Navarretia ojaiensis
- Conservation status: Critically Imperiled (NatureServe)

Scientific classification
- Kingdom: Plantae
- Clade: Tracheophytes
- Clade: Angiosperms
- Clade: Eudicots
- Clade: Asterids
- Order: Ericales
- Family: Polemoniaceae
- Genus: Navarretia
- Species: N. ojaiensis
- Binomial name: Navarretia ojaiensis Elvin, J.M.Porter & L.A.Johnson

= Navarretia ojaiensis =

- Genus: Navarretia
- Species: ojaiensis
- Authority: Elvin, J.M.Porter & L.A.Johnson
- Conservation status: G1

Species of flowering plant

Navarretia ojaiensis is a rare species of flowering plant in the phlox family known by the common name Ojai navarretia.

==Distribution==
The plant is endemic to Southern California. It occurs in Ventura County, California, where it is known from the Ojai Valley, the Santa Clarita Valley, and the Santa Susana Mountains. It also occurs in the Santa Monica Mountains within Los Angeles County.

It is found in open areas of chaparral, coastal sage scrub, and grassland habitats. It grows at elevations of 275–620 m.

===Endangered species===
Navarretia ojaiensis plant is a Critically endangered species on the California Native Plant Society Inventory of Rare and Endangered Plants.

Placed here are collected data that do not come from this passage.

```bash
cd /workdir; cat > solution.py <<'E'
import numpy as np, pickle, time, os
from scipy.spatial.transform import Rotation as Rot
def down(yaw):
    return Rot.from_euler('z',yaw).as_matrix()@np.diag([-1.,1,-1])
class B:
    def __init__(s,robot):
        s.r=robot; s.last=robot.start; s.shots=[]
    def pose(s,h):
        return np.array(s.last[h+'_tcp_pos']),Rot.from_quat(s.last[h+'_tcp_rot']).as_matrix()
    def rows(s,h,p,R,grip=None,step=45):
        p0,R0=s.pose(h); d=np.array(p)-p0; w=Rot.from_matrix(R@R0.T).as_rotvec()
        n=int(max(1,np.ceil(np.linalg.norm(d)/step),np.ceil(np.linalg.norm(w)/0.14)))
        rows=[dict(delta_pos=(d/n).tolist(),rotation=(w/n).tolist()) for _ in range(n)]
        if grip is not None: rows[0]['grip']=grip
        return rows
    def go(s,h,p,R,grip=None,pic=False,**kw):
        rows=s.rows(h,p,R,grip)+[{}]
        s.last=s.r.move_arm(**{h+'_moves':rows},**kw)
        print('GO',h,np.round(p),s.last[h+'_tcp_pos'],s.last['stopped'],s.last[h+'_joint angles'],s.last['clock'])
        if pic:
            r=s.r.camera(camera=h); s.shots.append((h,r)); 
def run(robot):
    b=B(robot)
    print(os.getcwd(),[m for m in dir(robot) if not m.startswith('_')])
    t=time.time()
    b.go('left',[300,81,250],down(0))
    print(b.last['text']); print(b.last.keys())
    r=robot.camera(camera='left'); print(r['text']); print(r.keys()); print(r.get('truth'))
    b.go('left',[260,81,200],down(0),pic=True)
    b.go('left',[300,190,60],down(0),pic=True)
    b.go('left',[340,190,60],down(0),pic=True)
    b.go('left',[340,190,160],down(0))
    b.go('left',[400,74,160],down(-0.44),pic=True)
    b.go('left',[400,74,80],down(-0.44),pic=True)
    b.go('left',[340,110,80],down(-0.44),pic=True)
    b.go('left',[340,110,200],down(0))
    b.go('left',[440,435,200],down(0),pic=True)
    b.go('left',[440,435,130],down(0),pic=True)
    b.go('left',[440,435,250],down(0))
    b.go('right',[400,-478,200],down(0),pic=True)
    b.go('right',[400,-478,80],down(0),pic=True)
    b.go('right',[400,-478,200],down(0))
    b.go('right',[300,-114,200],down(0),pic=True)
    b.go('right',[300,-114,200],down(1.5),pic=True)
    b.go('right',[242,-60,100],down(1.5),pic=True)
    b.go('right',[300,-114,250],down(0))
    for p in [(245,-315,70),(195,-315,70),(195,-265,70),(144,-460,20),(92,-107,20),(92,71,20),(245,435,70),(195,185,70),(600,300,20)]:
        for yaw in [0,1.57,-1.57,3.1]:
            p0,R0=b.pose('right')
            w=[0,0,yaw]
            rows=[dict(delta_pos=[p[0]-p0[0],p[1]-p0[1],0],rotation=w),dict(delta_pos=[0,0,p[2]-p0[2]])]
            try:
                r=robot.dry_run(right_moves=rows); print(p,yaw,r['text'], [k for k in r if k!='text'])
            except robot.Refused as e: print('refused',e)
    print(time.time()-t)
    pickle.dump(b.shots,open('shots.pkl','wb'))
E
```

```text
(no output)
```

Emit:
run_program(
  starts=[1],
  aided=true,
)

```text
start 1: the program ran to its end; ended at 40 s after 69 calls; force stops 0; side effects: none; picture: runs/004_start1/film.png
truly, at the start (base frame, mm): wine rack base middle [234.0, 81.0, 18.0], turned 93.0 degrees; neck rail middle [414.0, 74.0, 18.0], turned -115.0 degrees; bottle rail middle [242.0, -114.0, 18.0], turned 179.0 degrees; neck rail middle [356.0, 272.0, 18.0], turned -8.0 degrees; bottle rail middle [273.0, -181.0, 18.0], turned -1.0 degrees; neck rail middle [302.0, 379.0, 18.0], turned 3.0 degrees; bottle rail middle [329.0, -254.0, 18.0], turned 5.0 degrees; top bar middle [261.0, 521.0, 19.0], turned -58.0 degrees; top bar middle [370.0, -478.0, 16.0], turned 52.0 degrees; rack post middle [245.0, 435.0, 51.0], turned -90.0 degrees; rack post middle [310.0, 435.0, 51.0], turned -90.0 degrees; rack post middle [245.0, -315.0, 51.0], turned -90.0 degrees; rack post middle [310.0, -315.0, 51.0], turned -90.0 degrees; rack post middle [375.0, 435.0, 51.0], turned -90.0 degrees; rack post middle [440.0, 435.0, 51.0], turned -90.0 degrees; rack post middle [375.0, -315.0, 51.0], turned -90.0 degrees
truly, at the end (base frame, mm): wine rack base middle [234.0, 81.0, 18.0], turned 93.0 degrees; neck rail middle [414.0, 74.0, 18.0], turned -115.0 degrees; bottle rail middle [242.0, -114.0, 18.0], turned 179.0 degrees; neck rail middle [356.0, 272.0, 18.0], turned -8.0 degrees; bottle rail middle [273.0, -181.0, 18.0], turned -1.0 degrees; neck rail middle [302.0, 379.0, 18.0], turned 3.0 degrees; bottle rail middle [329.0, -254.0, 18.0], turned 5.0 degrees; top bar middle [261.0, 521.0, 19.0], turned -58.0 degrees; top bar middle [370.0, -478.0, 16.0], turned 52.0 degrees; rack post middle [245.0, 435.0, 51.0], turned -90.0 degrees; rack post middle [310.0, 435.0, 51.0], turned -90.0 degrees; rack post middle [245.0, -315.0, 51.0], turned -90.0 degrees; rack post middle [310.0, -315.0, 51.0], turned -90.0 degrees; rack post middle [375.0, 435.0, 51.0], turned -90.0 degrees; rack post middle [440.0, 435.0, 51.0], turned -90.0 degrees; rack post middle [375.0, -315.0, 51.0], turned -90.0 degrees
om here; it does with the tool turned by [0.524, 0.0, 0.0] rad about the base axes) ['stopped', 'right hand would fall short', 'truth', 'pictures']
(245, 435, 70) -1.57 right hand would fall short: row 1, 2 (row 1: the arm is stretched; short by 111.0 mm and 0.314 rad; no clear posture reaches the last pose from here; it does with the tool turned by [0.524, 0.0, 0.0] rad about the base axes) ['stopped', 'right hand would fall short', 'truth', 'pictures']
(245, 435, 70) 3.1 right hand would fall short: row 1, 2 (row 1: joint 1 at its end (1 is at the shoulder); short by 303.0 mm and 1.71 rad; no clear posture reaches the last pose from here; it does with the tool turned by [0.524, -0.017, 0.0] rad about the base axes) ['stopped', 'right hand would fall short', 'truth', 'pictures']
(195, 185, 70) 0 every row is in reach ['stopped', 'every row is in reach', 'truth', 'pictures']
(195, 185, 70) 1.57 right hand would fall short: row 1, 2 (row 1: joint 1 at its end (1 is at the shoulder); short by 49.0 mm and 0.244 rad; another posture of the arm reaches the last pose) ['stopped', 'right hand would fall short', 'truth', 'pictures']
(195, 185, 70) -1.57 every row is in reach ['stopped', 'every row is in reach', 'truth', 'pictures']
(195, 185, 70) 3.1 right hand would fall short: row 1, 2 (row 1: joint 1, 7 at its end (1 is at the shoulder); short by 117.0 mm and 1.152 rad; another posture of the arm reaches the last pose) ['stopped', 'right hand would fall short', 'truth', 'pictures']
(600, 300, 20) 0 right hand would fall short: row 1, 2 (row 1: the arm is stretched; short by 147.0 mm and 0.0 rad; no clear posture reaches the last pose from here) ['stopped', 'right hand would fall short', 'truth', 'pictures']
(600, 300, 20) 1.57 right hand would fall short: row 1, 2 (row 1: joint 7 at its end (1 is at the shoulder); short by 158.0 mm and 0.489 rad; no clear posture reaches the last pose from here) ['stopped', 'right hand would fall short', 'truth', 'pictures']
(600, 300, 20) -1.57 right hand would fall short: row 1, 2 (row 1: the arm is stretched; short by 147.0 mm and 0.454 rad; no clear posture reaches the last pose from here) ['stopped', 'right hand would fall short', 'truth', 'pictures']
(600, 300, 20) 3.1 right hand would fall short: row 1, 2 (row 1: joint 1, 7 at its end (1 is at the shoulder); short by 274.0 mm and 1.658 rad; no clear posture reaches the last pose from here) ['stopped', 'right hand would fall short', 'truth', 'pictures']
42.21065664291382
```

Many of the known occurrences may no longer exist, because they are in areas that have experienced urban development. All but one of the remaining populations are in locations which are likely to be developed or altered.

Two populations known in the Santa Monica Mountains may have been extirpated. One was on land that was converted to a parking lot at the home of the composer Marco Beltrami. Another population was on a slope in Agoura Hills, which was slated to be cleared for the construction of the new headquarters for the Conrad N. Hilton Foundation.

==Description==
Navarretia ojaiensis is an annual herb with a spreading, upright stem growing up to 33 cm long. The hairy, glandular leaves have blades divided into narrow, pointed lobes lined with tiny teeth.

The inflorescence has narrow, pointed bracts and sepals around the flowers which are densely coated in shiny hairs and resin glands. The tubular flower corolla is roughly a centimeter long and white in color with purple markings in the throat. The five corolla lobes are pointed and the stamens protrude from within the throat. The bloom period is May to July.

This plant is new to science, having been officially described in 2007, accompanied by an updated key to the genus.